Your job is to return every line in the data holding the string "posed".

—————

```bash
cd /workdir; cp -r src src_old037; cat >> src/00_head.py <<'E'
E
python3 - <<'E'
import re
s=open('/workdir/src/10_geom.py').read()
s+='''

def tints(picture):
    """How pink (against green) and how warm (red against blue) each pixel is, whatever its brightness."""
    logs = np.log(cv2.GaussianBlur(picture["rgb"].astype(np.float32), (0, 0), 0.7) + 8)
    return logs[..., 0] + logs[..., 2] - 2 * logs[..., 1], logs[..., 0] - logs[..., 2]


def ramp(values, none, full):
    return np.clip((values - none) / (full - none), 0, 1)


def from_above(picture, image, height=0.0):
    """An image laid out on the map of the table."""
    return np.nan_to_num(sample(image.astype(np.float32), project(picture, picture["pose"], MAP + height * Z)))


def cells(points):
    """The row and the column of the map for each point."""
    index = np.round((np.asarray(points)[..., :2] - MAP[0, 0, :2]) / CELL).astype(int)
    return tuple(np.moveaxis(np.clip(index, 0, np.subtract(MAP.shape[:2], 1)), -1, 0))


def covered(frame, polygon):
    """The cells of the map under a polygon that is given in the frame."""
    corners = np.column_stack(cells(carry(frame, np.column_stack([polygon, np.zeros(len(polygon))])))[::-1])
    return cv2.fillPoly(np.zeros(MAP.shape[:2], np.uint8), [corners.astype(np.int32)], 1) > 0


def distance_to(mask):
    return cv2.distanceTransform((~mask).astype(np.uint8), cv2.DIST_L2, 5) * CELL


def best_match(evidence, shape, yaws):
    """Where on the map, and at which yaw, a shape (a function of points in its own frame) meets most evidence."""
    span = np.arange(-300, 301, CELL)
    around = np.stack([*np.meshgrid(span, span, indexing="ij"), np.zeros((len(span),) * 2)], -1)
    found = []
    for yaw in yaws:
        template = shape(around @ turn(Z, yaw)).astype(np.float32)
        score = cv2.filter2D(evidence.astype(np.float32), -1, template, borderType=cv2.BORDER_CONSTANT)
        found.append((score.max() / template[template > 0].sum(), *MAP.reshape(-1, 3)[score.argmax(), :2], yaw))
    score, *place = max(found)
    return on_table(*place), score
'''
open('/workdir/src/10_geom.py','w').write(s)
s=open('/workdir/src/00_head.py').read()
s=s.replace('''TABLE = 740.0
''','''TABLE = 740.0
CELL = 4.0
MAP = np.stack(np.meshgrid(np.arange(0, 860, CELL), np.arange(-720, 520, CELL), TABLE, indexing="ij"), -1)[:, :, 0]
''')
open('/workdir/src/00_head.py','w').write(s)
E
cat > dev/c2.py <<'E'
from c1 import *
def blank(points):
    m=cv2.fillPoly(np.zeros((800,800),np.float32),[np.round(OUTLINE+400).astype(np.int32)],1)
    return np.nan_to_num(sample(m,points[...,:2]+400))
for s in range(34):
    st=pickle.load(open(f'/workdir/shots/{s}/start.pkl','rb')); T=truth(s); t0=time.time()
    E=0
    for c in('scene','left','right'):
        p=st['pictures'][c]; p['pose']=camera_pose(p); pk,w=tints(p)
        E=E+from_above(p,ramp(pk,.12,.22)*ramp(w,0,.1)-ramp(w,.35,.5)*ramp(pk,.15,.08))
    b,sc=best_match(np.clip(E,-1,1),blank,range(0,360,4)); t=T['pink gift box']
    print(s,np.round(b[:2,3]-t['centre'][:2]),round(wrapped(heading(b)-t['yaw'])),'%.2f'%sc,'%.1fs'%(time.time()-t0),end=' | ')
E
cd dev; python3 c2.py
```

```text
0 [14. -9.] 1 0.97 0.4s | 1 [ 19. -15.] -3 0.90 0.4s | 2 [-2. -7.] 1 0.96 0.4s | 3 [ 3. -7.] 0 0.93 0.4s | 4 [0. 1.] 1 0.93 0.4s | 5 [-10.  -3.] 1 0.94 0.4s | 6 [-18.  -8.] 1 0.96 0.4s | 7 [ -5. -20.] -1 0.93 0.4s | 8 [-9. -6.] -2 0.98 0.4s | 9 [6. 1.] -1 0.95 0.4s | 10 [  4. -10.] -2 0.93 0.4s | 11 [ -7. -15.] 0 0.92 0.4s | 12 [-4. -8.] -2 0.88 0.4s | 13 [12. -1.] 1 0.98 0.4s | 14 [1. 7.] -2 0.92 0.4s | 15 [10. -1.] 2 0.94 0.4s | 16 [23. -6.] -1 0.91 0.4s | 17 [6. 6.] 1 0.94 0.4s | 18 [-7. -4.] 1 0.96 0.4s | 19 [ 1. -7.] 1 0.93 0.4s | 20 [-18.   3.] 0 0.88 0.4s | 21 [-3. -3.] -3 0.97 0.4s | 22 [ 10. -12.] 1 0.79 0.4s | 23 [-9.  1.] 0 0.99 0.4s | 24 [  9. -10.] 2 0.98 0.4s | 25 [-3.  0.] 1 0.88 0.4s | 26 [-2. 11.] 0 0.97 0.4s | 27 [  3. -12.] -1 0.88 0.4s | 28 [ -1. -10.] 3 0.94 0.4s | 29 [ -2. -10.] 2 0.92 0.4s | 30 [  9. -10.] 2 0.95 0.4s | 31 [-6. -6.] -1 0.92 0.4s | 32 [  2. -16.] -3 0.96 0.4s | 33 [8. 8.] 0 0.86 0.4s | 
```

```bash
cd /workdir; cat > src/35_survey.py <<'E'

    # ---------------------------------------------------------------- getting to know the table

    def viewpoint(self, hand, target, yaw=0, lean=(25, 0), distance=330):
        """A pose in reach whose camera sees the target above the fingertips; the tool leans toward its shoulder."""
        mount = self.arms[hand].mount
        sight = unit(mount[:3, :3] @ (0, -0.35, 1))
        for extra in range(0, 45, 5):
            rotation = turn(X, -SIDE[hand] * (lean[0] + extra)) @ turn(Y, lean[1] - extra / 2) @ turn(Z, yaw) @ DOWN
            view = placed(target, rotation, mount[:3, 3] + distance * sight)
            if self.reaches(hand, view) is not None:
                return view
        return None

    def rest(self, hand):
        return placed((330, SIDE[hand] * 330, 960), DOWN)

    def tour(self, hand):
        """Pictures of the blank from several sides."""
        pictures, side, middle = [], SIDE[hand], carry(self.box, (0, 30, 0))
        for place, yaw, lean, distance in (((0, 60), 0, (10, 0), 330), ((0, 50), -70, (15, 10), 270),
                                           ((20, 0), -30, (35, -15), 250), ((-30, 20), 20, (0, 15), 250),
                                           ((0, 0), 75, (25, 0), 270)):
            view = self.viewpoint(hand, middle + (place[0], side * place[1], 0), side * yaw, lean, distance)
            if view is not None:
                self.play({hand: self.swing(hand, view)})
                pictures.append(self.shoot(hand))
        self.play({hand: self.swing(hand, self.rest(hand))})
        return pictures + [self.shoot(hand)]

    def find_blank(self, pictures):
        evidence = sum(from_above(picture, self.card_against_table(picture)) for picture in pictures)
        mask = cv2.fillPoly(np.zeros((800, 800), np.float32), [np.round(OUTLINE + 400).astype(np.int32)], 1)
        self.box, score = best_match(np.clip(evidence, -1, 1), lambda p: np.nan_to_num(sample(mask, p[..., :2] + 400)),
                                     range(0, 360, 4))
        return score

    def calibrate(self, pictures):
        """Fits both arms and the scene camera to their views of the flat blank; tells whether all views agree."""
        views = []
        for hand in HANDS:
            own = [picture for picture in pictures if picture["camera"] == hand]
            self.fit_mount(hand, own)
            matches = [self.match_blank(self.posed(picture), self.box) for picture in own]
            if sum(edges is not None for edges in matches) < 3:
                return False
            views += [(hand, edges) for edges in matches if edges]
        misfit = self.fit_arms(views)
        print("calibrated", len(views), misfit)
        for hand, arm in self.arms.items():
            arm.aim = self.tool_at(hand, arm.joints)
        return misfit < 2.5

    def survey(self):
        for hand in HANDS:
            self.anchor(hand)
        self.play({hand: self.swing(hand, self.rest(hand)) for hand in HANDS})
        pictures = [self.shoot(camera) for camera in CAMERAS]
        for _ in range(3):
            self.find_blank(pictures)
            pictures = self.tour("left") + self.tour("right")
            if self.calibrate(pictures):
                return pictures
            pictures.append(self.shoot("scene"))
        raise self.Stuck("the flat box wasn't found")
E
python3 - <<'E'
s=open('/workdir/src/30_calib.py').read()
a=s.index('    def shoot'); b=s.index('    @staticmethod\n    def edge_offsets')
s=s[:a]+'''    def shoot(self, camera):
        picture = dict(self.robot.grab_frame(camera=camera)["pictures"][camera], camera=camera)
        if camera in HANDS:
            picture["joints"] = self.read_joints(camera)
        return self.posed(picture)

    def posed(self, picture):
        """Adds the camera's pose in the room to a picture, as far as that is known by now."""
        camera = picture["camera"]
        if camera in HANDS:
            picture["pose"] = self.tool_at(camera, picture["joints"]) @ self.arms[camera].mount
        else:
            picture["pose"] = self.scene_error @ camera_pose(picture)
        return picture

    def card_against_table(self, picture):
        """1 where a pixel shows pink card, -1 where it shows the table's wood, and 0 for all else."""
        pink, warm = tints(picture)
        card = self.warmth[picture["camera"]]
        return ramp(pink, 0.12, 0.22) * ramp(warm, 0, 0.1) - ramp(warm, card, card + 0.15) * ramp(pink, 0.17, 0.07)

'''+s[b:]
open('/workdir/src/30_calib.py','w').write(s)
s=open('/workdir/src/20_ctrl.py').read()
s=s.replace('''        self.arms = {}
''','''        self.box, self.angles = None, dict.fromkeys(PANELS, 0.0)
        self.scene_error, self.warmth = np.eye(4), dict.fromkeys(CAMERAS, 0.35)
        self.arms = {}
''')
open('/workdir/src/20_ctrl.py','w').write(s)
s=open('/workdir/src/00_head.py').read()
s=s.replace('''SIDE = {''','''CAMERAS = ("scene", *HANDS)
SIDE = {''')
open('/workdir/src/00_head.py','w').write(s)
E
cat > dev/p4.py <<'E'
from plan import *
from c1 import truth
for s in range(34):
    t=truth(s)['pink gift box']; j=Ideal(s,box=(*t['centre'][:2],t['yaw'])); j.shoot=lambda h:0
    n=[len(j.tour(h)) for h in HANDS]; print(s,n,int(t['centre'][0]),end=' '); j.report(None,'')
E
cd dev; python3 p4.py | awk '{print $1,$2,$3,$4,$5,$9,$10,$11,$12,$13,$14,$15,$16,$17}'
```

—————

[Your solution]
            matches = [self.match_blank(self.posed(picture), self.box) for picture in own]
        return self.posed(picture)
    def posed(self, picture):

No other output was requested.